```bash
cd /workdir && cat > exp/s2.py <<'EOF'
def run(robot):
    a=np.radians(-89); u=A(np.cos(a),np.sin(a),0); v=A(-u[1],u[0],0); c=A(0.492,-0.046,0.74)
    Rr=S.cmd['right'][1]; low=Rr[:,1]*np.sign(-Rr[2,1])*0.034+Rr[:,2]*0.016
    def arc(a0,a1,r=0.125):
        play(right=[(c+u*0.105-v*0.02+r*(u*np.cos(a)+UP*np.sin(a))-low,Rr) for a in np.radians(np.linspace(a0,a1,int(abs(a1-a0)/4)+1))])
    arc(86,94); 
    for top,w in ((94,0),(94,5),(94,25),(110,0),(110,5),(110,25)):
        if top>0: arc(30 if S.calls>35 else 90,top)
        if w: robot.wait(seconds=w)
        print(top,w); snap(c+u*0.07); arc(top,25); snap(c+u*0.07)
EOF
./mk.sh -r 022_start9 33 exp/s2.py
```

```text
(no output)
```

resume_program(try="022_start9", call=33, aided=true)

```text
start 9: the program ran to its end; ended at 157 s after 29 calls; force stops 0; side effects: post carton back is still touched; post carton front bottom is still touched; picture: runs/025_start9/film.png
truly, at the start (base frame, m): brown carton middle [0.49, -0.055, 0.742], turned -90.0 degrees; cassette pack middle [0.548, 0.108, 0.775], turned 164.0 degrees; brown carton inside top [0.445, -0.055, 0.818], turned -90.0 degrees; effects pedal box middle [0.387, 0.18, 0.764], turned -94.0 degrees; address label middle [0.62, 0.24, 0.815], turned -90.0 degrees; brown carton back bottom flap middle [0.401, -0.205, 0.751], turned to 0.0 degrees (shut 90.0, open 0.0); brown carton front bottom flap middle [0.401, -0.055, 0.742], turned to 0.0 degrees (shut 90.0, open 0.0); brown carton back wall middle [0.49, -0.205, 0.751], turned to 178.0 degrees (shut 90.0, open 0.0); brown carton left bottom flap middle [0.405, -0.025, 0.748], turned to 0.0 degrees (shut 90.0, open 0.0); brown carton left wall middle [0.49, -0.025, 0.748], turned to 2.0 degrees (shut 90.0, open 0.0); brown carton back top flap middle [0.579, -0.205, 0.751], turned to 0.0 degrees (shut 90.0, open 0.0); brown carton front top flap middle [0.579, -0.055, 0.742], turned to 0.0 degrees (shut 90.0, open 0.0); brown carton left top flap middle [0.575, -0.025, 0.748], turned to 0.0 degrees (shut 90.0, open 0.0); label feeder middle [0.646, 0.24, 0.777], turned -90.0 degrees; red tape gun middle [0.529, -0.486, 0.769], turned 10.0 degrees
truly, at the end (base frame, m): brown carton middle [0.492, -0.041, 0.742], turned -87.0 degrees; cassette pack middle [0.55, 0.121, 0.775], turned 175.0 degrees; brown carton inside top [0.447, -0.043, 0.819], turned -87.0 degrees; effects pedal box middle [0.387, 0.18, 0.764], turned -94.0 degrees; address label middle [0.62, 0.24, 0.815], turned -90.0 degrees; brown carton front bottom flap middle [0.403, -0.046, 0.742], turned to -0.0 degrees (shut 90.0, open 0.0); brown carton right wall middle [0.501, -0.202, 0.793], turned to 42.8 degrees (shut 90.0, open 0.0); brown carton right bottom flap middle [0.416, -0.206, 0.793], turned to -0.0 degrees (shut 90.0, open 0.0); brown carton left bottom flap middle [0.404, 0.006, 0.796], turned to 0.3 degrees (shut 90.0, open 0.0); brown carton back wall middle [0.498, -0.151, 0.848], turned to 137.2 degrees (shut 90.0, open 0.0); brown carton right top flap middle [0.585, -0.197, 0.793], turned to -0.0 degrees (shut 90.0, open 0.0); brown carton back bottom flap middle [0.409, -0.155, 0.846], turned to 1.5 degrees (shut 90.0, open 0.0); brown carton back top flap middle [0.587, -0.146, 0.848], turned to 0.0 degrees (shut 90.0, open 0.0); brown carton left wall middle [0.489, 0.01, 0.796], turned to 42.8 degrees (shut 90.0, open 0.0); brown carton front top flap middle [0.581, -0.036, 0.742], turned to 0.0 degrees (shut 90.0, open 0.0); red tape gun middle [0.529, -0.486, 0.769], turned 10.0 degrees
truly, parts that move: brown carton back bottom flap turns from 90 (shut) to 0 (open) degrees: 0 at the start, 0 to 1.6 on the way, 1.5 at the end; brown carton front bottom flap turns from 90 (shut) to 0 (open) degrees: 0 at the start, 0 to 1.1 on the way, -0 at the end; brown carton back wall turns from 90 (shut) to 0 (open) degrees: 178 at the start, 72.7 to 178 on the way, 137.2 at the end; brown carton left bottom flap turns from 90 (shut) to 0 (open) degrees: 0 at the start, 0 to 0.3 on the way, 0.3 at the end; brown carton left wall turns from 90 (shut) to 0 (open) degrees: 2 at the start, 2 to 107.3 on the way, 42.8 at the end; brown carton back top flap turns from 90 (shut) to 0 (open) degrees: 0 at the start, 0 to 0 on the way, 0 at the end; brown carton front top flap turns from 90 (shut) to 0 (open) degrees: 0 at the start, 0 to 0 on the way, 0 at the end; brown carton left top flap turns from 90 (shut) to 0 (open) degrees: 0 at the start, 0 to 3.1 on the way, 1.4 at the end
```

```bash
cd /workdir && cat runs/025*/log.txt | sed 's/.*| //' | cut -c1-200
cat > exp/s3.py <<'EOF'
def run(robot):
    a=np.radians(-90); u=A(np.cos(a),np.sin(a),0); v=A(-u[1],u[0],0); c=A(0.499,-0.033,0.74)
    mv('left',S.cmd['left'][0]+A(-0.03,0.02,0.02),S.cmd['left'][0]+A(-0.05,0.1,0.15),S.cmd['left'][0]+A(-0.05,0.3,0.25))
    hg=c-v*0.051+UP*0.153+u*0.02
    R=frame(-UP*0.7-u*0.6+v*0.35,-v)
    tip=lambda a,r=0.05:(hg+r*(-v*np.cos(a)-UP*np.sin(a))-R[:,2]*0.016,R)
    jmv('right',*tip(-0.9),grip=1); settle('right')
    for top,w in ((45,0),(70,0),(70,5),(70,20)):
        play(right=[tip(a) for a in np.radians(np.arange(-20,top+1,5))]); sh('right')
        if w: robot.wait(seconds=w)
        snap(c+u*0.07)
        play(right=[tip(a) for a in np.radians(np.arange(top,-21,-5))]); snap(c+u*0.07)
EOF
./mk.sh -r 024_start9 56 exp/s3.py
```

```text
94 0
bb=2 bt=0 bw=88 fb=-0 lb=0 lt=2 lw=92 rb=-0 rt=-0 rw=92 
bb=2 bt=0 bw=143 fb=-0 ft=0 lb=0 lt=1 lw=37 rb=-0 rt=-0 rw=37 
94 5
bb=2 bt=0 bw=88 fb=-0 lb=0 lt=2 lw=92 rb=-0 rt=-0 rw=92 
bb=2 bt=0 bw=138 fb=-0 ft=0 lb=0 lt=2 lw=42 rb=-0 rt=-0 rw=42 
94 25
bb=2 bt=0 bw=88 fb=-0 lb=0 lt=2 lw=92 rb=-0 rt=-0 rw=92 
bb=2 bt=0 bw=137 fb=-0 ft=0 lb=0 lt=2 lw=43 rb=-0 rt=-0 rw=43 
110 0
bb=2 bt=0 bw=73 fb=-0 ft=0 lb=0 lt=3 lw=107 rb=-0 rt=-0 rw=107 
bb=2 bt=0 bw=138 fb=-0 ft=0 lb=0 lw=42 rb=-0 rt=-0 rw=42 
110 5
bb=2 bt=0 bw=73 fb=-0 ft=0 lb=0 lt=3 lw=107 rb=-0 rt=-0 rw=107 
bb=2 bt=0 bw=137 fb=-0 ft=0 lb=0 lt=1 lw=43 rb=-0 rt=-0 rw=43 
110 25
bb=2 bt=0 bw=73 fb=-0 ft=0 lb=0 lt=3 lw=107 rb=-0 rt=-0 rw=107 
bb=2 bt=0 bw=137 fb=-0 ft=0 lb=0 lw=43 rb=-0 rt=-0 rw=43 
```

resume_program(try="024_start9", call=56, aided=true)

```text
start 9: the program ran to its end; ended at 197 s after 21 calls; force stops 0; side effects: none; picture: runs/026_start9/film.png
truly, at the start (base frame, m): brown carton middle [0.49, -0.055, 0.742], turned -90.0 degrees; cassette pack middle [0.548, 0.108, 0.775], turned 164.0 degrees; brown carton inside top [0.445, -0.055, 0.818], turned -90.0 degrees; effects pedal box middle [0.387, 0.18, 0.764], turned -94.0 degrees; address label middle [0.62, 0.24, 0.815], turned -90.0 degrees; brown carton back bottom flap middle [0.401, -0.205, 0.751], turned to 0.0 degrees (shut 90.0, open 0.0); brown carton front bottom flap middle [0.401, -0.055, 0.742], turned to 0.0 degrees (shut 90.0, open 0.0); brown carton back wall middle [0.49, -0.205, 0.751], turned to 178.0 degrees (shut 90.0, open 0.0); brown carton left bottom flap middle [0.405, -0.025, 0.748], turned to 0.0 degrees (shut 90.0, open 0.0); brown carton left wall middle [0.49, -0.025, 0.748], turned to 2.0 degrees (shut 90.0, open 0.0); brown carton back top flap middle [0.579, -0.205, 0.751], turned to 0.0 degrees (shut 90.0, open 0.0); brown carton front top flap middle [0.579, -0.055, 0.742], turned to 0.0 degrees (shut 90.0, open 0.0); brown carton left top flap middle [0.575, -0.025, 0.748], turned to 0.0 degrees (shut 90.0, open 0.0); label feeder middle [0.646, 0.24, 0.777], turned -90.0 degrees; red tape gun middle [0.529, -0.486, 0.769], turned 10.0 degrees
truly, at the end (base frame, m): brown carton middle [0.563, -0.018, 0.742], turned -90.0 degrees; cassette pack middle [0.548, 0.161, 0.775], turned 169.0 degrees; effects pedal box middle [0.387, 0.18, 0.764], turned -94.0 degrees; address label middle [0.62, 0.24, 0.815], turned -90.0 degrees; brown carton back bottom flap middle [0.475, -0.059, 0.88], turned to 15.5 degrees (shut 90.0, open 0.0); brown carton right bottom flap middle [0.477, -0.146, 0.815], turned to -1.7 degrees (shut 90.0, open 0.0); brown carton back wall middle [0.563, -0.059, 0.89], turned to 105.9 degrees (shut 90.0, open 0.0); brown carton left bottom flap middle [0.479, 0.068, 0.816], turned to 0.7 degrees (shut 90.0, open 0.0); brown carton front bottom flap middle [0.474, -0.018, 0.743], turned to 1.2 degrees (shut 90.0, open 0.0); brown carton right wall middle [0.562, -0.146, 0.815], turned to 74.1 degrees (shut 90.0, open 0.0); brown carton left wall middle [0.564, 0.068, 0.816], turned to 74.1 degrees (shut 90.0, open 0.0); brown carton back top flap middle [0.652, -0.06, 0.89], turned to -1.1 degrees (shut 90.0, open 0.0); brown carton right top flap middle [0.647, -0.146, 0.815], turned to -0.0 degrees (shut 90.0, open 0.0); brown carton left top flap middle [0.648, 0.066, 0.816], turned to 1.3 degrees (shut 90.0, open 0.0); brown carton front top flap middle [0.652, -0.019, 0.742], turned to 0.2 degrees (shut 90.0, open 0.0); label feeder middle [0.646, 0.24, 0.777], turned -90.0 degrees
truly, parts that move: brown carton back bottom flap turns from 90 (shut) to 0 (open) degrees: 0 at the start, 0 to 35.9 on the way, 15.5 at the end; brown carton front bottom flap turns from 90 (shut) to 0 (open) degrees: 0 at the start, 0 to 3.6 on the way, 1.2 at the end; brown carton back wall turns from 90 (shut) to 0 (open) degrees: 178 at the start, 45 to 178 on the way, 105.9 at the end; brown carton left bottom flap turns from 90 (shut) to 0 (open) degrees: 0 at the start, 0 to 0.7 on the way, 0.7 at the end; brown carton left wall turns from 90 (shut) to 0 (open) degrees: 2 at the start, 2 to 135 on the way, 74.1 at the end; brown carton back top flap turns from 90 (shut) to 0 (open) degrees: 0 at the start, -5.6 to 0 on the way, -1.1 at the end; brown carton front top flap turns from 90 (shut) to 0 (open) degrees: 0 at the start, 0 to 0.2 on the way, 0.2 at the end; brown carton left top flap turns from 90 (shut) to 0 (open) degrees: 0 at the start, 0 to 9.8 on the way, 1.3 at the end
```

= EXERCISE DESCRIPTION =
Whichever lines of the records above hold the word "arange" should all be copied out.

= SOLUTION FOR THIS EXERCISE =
        play(right=[tip(a) for a in np.radians(np.arange(-20,top+1,5))]); sh('right')
        play(right=[tip(a) for a in np.radians(np.arange(top,-21,-5))]); snap(c+u*0.07)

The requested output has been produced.